Open Secret
Far from its days as a hidden nuclear command post, this Cold War bunker is a top tourist draw
FROM the outside, it looks like any of the other unassuming farms scattered across the East Neuk. But then, that’s the whole point. For 30 metres (100 feet) beneath the farmhouse at Troywood, near Anstruther, is the Cold War bunker where Scotland’s top brass would have run what was left of the country in the event of a nuclear war.
It contained everything officials and military chiefs believed they needed in order to safeguard and provide for the surviving civilian population.
Incredibly, it was still operational until the early 1990s, when the end of the Cold War rendered it obsolete.
In the three decades since it was decommissioned, it has been transformed from one of the Fife countryside’s best-kept secrets to one of Scotland’s most popular – and unusual – tourist attractions.
Before it was reborn as Scotland’s Secret Bunker
– now a Visitscotland four-star museum – the site was known to a select few as RAF Troywood.

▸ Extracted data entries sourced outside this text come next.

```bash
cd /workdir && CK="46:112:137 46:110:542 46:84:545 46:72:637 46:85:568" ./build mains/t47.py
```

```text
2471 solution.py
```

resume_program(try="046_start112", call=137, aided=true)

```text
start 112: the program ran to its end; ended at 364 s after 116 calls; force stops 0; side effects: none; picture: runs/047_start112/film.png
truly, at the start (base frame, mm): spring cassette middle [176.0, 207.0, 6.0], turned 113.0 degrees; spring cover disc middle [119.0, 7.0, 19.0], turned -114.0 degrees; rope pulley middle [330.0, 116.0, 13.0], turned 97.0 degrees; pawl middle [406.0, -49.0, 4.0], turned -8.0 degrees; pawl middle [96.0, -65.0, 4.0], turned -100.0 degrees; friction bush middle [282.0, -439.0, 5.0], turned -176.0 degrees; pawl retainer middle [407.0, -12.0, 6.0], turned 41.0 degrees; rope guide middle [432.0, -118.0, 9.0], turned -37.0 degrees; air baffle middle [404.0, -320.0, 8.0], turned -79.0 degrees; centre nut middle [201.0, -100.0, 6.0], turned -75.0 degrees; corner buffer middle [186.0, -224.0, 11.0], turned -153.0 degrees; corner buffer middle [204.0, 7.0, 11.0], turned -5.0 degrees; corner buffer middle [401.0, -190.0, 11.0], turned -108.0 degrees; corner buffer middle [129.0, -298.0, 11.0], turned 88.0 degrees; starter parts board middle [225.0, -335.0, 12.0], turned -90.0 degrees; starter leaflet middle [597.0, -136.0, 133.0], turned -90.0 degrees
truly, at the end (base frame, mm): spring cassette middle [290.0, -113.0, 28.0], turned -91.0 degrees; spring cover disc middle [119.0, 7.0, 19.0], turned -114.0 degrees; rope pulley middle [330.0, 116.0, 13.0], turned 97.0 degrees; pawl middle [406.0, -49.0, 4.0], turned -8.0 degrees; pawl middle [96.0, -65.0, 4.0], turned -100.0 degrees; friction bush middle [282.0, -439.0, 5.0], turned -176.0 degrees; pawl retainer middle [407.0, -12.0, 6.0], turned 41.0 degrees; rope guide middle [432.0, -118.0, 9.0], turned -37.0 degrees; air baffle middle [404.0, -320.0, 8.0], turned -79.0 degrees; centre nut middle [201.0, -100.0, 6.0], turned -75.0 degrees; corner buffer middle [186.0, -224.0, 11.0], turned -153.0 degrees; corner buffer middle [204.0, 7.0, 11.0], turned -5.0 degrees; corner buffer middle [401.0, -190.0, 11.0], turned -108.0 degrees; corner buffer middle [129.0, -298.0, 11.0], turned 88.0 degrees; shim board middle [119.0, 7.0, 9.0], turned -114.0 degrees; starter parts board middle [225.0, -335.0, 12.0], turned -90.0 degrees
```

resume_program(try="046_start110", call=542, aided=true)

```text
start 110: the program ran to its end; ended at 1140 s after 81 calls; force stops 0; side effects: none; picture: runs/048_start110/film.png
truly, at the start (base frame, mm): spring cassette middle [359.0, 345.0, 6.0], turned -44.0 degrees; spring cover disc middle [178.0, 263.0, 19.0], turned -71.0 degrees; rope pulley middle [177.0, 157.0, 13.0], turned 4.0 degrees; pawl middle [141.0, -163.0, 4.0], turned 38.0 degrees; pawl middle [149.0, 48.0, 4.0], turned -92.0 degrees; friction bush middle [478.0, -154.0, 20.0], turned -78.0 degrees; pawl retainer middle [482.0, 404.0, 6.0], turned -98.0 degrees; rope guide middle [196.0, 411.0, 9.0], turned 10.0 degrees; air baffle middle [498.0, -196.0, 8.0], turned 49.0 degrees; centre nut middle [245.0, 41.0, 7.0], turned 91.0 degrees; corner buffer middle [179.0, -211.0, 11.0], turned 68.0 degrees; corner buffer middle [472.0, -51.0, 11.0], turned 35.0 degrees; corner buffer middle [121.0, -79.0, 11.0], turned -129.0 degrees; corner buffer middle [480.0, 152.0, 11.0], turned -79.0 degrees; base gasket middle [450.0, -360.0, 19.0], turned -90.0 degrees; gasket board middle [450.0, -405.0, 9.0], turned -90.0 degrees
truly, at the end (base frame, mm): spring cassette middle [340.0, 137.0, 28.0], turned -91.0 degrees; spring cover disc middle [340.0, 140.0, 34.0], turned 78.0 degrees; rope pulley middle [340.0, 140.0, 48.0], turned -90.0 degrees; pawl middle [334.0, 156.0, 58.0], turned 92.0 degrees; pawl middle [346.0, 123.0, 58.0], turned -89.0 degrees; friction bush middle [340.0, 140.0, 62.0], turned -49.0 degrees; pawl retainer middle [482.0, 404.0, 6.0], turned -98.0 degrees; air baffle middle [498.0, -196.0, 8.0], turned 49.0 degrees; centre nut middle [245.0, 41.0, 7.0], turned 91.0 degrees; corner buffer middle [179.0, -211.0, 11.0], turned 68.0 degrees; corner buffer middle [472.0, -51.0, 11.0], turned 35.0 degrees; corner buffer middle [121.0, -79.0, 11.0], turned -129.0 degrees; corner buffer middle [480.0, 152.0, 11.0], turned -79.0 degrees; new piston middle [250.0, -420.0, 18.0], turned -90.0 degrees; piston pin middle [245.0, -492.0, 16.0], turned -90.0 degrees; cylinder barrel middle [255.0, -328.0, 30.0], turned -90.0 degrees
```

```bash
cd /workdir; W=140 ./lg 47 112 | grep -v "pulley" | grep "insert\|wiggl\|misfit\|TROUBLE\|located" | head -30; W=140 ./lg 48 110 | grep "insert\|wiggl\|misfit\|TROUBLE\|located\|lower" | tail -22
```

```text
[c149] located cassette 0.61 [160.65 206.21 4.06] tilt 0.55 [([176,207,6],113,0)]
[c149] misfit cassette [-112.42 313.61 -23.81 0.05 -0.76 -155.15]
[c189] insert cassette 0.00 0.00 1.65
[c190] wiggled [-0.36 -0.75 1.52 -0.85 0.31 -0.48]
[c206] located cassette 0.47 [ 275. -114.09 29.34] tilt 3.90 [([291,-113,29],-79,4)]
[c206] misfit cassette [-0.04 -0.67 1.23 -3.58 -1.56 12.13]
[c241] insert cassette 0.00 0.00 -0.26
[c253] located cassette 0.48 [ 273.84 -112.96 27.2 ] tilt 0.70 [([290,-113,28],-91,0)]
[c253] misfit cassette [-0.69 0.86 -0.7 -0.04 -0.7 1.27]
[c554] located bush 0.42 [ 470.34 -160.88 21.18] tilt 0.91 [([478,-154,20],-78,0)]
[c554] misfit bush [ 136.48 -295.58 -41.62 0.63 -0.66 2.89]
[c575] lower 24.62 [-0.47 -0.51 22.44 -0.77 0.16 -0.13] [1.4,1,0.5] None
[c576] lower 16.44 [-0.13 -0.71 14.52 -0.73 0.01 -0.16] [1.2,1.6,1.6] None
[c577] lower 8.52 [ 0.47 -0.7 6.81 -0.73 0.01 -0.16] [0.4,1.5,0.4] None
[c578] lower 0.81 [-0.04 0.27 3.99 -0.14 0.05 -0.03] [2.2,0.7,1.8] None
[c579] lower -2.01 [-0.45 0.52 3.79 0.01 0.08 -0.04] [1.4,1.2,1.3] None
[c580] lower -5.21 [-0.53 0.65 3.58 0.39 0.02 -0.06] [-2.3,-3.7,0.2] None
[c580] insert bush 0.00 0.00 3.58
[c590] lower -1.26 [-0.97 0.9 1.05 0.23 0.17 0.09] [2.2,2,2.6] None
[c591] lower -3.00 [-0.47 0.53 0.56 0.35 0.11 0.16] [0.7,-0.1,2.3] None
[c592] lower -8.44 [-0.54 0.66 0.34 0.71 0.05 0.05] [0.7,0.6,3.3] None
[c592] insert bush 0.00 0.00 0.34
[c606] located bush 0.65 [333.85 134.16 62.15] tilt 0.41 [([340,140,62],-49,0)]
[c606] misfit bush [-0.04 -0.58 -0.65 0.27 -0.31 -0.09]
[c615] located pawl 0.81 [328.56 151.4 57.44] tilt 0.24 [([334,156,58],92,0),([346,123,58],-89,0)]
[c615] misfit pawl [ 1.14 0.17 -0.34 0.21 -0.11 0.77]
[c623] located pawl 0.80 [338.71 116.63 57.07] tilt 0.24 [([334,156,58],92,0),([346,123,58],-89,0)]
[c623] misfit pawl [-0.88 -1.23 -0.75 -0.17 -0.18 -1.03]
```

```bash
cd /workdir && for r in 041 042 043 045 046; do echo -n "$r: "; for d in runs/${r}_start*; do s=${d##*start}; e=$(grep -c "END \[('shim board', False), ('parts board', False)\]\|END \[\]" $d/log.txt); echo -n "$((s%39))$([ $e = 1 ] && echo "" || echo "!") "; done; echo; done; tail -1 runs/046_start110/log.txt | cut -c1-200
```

It was constructed in the early 1950s in response to the very real threat of a nuclear war with the USSR.
Initially it operated as a radar station and listening post, one of a chain of so-called Rotor stations which sprang up along the coastline after the Second World War.
These were built to a standard plan with an entrance “bungalow” above, although Troywood was given a number of distinct touches to help it blend in with its East Neuk surroundings, including the red roof tiles common to the surrounding fishing villages.
The station’s original purpose was to detect Russian bombers and alert RAF crews to intercept them.
Its location, on a low hill overlooking the gentle slope of farmland towards the North Sea, gave it the perfect vantage point.
By the end of the 1950s it was no longer needed as a listening station and it briefly became a headquarters for the regional civil defence corps, who were again focused on the response to a potential nuclear strike.
“For those who lived through the Cold War, been” it’s an insight into what might have
Its function stepped up a gear in the 1970s when it was designated a regional nuclear command control centre and the bunker was expanded to the size of two football pitches, one on top of the other.
Had the bomb dropped, ministers of state, the health secretary, members of the emergency services, MPS, council officials and senior figures in the military would all have come here to live and work.
Beneath “the farmhouse” and lying beyond the three-tonne, hermetically-sealed blast-proof door, leading on to a 45-metre (150 feet) long tunnel, there were six dormitories, with space for 300 people, plus the secretary of state’s own suite and separate living quarters for senior staff.
In addition to the command centre, radar room and armoury, it boasted a chapel, which had its own resident clergy throughout the Cold War.
There was even a broadcasting studio, where BBC staff would have transmitted emergency broadcasts.
It’s thought the bunker residents would have had sufficient provisions – a tasty feast of Spam, beans and Smash – to survive underground for several months.
Nowadays, two cinemas show archive footage from Hiroshima, in Japan, and a CND room details efforts by the Scottish Campaign for Nuclear Disarmament to rid Scotland of the Trident missile system.
But much of the museum is as the RAF left it in the 1990s and its former uses are brought back to life through a collection of displays – featuring weapons, original documents and military vehicles.
It’s a fascinating, if at times sobering, experience for visitors of all ages. And for those who lived through the Cold War and the threat of nuclear devastation, it provides a chilling insight into what might have been. Wheelchairs are available on each floor, though there are no lifts – visitors will have to be able to manage the 16 stairs between the reception area and the entrance to the bunker itself.